Where does the right to privacy go from here? As our culture continues to “progress” and old inhibitions are cast off, what boundaries — what guardrails — will be left? In his 1995 book Rethinking Life and Death, Princeton professor Peter Singer liberates moral theory and practice from any truths that pose an obstacle to our will to power and control. In that book he champions “neonaticide” — that is, the legal destruction of newborn human beings with physical handicaps up through the 28th day after birth. Singer has been dubbed by his critics “Professor Death” — but he professes his views from a tenured chair at Princeton.
Is Singer alone in promoting such a radical “concept of existence, of meaning, of the universe, and of the mystery of human life”? Unfortunately, he is not.
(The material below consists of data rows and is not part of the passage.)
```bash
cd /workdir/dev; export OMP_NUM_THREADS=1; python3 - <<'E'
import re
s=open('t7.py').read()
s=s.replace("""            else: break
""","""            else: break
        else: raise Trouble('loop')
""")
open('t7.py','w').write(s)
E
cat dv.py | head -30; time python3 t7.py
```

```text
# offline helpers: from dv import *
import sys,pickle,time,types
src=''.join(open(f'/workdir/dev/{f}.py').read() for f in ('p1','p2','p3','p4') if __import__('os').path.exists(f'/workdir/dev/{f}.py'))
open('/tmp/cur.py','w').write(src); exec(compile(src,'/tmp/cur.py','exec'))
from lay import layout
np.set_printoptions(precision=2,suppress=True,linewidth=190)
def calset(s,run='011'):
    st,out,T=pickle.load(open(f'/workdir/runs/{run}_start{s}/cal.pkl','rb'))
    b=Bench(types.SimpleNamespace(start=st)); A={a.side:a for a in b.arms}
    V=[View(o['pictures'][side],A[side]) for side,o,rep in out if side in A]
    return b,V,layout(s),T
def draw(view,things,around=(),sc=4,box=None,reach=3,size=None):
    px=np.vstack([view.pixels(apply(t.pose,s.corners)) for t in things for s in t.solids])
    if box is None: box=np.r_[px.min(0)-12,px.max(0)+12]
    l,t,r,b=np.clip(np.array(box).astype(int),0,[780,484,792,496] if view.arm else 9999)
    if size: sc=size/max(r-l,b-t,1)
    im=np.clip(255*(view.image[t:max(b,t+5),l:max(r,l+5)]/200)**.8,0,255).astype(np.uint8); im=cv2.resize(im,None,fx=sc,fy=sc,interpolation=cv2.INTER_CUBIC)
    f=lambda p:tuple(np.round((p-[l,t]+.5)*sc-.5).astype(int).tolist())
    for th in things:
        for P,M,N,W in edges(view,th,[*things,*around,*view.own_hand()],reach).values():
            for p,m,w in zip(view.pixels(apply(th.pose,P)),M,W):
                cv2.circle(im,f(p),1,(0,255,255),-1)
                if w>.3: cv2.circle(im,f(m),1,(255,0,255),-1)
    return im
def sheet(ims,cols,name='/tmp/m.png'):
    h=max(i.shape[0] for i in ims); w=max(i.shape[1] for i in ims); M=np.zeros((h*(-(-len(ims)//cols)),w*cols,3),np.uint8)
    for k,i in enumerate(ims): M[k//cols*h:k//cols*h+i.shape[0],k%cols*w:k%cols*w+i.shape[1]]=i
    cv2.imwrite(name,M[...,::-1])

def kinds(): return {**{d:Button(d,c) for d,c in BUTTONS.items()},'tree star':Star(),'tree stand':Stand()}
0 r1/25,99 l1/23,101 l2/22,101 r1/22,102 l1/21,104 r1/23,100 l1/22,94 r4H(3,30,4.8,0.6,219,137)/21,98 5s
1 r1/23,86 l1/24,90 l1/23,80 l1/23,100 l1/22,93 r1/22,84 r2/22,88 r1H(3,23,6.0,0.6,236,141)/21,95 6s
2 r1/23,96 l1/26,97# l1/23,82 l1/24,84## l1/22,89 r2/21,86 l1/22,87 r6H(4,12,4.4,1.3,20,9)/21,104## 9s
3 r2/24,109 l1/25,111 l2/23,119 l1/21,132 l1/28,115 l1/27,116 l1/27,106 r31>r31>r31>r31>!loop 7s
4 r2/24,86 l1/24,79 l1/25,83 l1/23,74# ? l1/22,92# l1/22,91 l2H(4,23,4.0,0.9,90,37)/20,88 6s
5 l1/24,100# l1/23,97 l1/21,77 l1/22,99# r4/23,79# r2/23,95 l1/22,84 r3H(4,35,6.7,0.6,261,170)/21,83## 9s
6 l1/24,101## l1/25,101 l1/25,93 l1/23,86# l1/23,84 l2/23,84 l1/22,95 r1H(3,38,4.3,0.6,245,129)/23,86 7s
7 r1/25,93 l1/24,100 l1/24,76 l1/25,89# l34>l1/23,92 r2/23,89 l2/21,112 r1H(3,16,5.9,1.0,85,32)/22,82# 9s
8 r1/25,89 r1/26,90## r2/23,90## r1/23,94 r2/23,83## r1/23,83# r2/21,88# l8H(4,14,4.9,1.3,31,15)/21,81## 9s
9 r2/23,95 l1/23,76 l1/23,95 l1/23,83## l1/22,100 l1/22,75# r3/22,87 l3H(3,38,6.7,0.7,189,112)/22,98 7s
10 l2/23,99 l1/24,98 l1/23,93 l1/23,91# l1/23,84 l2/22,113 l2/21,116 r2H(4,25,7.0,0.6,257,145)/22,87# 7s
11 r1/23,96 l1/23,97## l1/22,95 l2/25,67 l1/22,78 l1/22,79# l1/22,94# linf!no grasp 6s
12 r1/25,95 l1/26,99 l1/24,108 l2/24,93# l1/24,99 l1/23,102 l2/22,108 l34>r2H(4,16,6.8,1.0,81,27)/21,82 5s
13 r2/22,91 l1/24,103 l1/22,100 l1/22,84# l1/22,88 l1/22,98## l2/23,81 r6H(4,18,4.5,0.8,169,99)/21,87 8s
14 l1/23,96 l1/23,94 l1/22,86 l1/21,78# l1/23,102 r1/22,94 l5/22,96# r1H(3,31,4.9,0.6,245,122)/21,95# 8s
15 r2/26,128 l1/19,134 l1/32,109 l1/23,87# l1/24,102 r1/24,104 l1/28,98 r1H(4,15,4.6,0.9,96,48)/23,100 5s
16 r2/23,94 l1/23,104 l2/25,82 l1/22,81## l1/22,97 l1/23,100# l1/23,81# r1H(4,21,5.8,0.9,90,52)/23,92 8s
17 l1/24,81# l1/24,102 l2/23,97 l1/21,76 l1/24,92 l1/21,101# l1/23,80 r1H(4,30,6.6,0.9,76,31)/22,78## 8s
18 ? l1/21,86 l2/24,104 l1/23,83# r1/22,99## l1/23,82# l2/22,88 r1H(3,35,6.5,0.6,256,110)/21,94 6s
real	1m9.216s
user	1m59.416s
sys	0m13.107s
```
Steven Pinker, a professor of psychology at Harvard, suggests that
we need a clear boundary to confer personhood on a human being and grant it a right to life. . . . [T]he right to life must come . . . from morally significant traits that we humans happen to possess. One such trait is having a sequence of experiences that defines us as individuals and connects us to other people. Other traits include an ability to reflect on ourselves as a continuous locus of consciousness, to form and savor plans for the future, to dread death and to express the choice not to die.
Under his definition a newborn is not human, and therefore the reality Pinker constructs would allow for neonaticide as well. Pinker points to that conclusion himself: “[S]everal moral philosophers have concluded that neonates are not persons . . . and thus neonaticide should not be classified as murder.”
How long will it be
before the Supreme Court “discovers” that voices like Singer’s and Pinker’s,
coming as they do from some of our most elite educational institutions,
represent the evolving “[collective] conscience of our people” and bring us
yet another expansion of the right to privacy?
— Senator Rick Santorum is the junior United States senator from Pennsylvania. Chairman of the Senate Republican Conference, he is the third-highest-ranking Republican in the U.S. Senate.